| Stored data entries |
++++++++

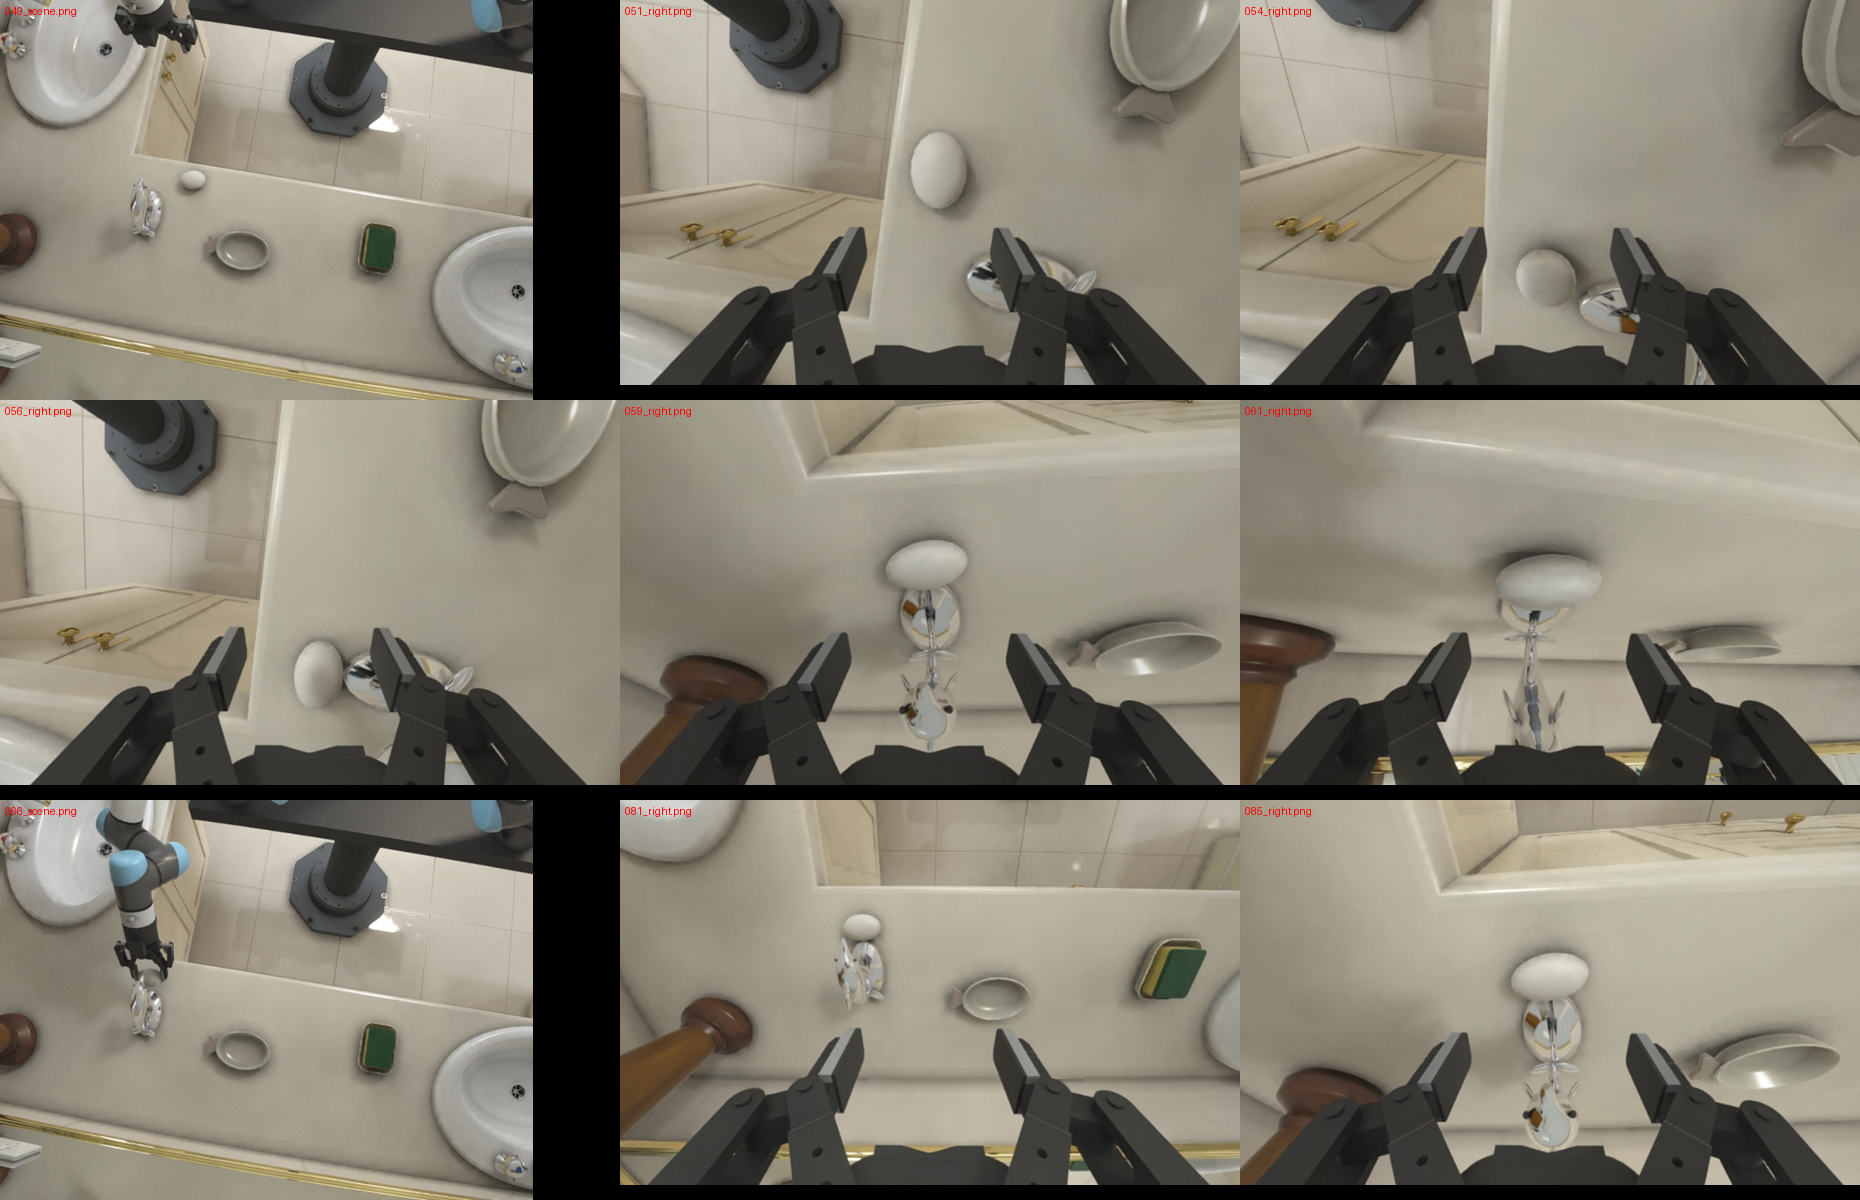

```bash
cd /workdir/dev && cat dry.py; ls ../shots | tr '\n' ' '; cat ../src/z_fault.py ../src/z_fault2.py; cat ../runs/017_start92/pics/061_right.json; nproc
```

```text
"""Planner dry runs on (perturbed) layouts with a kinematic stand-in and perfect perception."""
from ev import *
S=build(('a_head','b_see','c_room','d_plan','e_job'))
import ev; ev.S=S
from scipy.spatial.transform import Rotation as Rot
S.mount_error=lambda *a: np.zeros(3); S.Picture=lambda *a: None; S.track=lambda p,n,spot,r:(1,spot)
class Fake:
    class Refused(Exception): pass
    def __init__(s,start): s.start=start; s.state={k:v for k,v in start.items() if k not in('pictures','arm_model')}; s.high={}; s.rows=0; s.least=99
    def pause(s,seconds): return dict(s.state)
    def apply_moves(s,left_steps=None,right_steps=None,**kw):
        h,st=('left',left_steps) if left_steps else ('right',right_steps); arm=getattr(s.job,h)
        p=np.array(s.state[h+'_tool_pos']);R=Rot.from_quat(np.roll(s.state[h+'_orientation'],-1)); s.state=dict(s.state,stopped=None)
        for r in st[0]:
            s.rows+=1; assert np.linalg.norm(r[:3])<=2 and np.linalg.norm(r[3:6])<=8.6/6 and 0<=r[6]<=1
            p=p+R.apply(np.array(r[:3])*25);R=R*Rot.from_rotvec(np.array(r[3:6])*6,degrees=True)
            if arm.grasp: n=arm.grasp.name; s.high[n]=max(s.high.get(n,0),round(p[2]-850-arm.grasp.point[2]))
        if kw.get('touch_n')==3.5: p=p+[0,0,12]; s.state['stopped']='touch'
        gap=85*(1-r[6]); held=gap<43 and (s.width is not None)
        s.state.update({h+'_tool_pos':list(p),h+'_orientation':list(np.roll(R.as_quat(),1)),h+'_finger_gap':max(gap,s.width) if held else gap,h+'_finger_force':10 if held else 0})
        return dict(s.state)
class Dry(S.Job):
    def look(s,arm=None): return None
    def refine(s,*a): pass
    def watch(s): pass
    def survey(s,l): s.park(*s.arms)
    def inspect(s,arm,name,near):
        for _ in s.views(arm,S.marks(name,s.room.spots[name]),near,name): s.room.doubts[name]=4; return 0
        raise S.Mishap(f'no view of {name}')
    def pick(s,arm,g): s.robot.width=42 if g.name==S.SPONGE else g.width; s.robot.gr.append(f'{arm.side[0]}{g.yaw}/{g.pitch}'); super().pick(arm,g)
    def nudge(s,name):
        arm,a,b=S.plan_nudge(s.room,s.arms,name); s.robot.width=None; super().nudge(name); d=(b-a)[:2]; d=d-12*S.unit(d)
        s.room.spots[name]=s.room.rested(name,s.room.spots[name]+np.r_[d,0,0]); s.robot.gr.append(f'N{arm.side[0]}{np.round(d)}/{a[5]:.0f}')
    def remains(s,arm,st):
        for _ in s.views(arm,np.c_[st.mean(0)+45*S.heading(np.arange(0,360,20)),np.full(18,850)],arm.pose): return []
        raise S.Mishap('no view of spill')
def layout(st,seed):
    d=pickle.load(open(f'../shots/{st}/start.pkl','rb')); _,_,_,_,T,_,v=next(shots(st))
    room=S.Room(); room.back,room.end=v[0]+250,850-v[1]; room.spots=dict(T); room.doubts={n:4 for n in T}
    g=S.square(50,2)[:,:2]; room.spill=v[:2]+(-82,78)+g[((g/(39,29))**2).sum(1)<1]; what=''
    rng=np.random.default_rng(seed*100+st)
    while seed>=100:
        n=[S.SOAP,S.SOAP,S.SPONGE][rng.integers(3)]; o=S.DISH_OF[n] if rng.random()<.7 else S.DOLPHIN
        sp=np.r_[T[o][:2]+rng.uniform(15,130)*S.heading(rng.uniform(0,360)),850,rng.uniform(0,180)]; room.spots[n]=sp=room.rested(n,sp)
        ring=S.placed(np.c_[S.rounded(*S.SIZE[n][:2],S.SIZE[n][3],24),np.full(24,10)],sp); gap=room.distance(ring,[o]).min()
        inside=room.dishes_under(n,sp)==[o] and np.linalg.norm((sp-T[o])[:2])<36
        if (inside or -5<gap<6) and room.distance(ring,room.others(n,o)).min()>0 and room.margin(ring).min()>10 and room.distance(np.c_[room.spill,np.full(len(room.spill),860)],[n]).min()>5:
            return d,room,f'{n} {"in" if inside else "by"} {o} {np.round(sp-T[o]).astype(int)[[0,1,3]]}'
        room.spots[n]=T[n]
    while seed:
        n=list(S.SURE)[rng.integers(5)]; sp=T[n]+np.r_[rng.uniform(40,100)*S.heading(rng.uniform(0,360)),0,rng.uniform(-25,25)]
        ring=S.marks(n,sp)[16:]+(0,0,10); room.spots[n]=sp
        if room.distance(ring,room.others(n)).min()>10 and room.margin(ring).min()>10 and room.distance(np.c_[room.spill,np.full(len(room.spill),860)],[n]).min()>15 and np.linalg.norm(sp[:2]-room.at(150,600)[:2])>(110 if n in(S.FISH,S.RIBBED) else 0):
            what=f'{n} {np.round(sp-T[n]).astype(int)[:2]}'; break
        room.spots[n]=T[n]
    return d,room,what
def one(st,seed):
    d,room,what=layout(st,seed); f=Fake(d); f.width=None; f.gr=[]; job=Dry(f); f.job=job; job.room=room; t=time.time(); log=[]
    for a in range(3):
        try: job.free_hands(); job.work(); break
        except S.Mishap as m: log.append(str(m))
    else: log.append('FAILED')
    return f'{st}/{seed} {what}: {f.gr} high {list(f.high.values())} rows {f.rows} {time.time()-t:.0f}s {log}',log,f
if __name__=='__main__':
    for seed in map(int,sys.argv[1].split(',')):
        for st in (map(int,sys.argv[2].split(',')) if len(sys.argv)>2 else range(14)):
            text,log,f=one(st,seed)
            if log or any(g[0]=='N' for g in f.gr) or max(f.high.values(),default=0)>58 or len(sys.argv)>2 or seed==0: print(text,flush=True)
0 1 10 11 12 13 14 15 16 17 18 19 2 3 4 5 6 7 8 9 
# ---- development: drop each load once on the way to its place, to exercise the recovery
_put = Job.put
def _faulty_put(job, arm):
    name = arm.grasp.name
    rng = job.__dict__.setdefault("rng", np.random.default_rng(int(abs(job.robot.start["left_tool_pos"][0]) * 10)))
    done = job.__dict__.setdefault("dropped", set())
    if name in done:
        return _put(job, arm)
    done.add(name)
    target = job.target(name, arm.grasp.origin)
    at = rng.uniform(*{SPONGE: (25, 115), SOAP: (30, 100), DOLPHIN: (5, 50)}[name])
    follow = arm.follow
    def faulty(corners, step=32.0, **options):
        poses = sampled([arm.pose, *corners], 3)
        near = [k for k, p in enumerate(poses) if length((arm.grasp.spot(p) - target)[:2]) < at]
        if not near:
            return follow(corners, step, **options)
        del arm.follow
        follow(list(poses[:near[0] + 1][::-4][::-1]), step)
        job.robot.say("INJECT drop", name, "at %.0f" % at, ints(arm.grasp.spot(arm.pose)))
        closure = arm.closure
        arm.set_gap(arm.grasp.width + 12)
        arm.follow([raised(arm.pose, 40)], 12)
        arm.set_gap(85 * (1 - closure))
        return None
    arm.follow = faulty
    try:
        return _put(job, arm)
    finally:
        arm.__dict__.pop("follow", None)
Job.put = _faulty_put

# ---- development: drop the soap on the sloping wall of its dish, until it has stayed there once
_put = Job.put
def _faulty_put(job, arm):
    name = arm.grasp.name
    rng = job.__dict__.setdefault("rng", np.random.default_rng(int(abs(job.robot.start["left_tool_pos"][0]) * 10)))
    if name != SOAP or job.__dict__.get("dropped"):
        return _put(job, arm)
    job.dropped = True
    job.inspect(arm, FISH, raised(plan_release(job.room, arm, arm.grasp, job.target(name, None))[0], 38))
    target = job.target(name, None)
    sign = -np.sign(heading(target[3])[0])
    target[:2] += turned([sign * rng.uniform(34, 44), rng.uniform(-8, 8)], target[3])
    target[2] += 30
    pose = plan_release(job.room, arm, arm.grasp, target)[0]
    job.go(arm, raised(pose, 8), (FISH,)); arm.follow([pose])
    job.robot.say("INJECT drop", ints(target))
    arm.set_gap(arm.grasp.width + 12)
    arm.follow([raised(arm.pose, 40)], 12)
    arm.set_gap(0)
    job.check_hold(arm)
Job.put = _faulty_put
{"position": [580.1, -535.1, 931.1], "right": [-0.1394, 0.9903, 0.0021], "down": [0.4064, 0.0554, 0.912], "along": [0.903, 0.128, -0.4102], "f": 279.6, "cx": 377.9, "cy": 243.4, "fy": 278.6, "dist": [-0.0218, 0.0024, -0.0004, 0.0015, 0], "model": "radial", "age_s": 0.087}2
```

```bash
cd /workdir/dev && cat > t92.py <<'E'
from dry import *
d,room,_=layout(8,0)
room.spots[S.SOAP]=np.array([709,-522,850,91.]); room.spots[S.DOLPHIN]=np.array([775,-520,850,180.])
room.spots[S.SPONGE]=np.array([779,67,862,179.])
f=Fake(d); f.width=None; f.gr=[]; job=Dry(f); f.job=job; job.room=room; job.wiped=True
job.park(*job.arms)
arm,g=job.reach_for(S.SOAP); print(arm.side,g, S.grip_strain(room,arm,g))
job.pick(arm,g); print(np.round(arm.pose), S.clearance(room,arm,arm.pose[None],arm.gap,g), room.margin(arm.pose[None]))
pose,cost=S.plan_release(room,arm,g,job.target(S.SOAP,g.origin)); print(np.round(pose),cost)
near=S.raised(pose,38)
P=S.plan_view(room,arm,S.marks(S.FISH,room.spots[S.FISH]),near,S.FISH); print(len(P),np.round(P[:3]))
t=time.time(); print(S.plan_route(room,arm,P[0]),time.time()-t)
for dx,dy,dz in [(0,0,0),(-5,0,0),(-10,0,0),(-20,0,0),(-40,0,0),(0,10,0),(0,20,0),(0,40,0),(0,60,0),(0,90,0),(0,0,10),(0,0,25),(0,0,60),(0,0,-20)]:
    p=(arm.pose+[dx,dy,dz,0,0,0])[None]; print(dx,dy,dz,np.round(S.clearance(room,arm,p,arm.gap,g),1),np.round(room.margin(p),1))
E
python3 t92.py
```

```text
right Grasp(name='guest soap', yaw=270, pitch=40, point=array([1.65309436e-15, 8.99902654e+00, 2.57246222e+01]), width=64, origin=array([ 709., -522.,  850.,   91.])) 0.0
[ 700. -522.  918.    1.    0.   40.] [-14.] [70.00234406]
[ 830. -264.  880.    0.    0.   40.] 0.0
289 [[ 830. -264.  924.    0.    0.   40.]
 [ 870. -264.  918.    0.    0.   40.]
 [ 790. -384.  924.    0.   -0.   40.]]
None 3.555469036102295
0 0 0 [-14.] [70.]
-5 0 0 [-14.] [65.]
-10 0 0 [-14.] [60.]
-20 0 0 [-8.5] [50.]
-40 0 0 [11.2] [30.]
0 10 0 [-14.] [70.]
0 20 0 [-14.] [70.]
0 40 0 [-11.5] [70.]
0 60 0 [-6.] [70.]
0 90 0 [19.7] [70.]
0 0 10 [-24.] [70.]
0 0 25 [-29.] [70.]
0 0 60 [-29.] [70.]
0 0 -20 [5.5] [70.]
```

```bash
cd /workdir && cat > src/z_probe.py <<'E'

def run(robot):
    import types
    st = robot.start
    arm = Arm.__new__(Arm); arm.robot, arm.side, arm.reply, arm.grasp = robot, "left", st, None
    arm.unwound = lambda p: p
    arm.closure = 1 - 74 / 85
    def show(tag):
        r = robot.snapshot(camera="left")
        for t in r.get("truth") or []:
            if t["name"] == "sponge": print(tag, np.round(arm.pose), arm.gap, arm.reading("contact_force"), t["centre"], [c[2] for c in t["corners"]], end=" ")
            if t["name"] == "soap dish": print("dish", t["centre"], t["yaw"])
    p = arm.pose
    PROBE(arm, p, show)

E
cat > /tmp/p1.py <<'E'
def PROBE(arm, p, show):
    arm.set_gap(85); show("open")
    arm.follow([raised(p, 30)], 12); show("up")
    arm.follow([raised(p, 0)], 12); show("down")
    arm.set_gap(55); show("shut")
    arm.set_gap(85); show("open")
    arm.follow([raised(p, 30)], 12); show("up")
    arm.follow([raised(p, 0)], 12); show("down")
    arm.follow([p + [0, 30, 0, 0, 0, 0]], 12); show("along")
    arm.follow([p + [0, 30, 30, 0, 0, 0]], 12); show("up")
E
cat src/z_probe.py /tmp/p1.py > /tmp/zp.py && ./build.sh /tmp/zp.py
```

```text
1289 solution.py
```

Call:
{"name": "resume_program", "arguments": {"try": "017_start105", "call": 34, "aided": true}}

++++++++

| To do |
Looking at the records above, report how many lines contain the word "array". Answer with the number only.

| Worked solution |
5